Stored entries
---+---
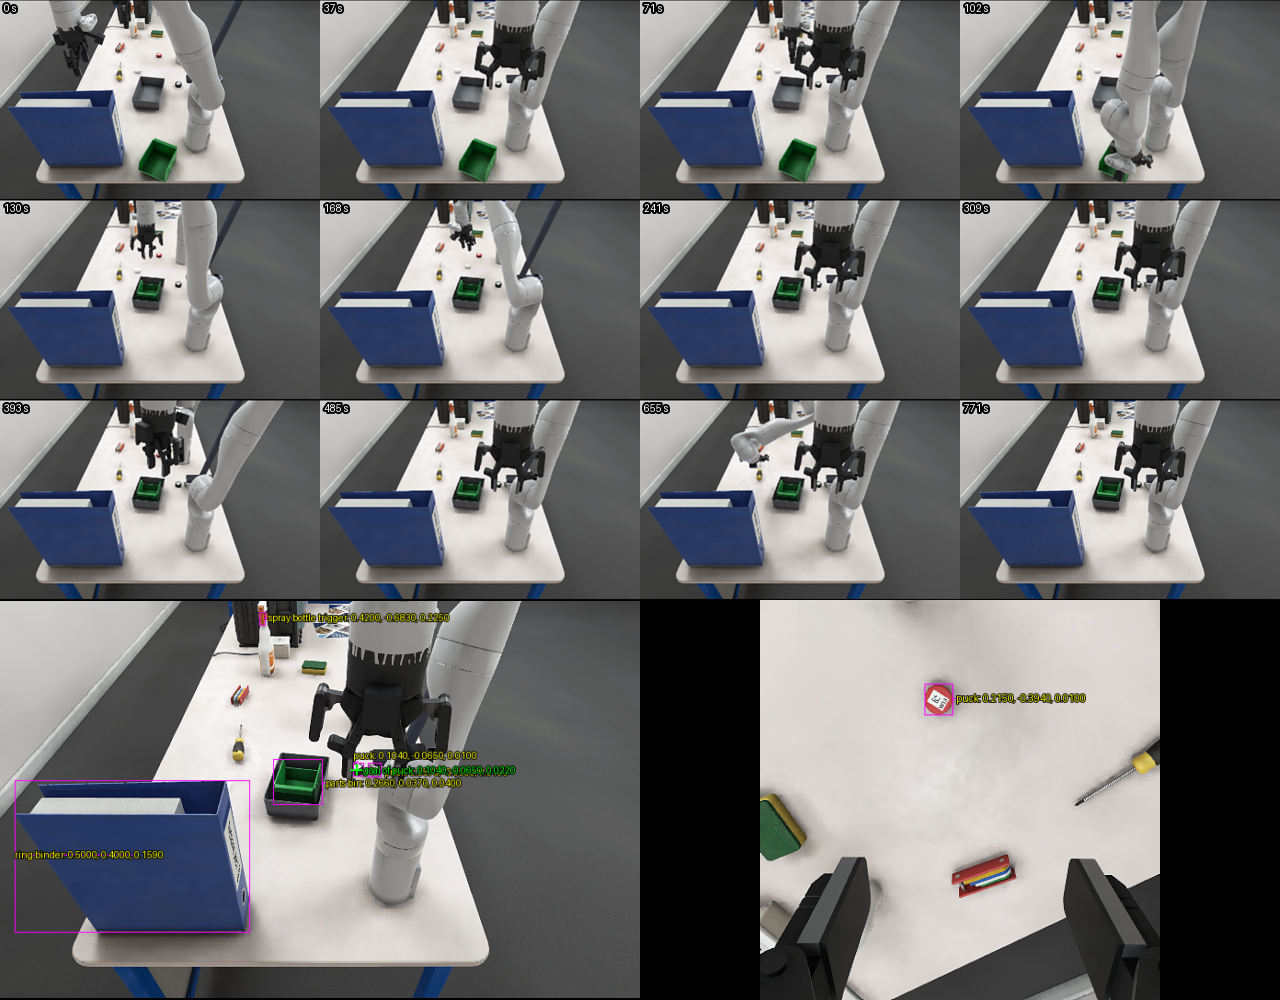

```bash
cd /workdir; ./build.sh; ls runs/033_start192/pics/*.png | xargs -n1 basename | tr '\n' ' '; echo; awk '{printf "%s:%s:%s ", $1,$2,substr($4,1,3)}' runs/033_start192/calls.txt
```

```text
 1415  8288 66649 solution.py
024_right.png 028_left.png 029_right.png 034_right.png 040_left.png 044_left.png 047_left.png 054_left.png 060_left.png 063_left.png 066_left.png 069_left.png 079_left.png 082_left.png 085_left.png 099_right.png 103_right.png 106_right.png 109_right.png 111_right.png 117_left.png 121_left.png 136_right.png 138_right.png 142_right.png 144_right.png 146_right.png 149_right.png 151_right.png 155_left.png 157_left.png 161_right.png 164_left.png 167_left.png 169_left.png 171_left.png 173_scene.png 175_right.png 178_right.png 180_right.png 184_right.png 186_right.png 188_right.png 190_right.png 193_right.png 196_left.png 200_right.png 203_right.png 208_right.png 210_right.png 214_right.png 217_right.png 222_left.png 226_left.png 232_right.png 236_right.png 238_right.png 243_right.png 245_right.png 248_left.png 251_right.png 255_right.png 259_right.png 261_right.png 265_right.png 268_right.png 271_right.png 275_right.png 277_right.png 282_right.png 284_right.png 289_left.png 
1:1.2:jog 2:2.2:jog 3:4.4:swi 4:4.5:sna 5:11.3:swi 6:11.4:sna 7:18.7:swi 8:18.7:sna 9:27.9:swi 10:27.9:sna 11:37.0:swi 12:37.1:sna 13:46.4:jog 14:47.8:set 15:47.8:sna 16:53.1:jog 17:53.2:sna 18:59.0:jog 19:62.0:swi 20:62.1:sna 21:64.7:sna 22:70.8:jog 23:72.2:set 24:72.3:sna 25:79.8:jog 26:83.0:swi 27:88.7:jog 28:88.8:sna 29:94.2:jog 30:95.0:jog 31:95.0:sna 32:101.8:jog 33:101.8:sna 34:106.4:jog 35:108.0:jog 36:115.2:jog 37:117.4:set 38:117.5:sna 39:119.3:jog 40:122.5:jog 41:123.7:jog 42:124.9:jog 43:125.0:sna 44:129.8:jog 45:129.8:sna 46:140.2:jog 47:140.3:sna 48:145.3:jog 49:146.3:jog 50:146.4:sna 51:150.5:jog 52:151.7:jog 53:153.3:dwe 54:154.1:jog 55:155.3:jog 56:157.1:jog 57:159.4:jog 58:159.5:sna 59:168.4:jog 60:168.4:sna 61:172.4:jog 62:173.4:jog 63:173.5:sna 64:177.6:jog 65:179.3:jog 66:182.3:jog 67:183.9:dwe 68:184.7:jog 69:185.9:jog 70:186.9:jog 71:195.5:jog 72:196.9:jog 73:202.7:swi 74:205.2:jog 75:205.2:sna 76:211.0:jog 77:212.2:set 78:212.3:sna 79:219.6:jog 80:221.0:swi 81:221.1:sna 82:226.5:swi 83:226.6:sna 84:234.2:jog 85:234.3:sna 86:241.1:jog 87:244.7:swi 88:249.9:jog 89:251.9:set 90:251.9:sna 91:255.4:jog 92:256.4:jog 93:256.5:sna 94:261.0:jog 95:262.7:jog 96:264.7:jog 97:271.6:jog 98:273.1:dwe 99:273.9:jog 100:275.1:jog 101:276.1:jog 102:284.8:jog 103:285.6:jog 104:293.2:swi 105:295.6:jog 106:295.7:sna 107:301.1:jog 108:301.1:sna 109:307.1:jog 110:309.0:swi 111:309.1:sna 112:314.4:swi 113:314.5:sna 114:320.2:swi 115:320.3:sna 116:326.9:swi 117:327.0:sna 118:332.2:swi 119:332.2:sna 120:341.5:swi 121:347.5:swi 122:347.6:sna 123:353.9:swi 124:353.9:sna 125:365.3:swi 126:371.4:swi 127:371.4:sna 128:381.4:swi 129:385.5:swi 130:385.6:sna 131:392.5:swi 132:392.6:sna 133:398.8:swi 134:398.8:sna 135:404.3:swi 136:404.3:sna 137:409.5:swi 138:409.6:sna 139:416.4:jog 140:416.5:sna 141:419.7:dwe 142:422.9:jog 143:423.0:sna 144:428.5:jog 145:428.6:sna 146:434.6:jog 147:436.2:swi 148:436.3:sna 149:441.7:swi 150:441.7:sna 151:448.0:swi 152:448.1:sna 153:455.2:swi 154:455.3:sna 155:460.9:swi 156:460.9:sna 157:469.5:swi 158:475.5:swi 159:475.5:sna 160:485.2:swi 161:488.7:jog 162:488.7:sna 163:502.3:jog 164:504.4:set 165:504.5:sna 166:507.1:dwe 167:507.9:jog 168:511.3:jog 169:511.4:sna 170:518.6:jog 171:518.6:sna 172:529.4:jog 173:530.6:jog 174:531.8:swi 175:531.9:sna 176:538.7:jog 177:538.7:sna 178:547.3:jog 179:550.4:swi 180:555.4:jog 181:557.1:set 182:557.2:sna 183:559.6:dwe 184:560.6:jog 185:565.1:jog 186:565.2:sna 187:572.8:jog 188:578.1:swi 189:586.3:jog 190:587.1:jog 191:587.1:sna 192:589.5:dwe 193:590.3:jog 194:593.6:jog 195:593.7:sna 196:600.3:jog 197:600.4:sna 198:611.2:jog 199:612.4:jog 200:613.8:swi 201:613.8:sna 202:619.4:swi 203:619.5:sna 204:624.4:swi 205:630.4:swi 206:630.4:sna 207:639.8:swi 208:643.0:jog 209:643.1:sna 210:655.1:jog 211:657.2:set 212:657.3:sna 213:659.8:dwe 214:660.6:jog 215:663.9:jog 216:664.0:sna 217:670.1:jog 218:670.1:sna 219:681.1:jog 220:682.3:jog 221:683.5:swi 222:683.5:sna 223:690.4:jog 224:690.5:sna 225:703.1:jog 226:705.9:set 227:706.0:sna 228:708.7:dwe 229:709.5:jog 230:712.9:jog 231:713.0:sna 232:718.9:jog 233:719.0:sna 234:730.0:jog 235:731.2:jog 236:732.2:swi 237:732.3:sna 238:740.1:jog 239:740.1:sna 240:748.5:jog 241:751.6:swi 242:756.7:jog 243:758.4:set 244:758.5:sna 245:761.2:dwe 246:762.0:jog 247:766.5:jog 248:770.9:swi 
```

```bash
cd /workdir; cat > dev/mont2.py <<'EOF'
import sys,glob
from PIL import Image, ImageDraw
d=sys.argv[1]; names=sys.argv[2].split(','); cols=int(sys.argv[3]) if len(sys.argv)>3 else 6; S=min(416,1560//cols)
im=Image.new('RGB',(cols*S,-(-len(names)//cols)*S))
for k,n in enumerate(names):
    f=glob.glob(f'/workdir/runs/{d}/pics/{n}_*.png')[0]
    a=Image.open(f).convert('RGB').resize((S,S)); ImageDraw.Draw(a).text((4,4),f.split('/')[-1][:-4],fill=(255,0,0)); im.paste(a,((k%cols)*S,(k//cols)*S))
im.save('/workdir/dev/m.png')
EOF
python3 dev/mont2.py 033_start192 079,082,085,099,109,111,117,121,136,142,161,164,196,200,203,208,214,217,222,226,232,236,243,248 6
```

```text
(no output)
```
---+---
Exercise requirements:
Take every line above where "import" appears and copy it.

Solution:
import sys,glob
from PIL import Image, ImageDraw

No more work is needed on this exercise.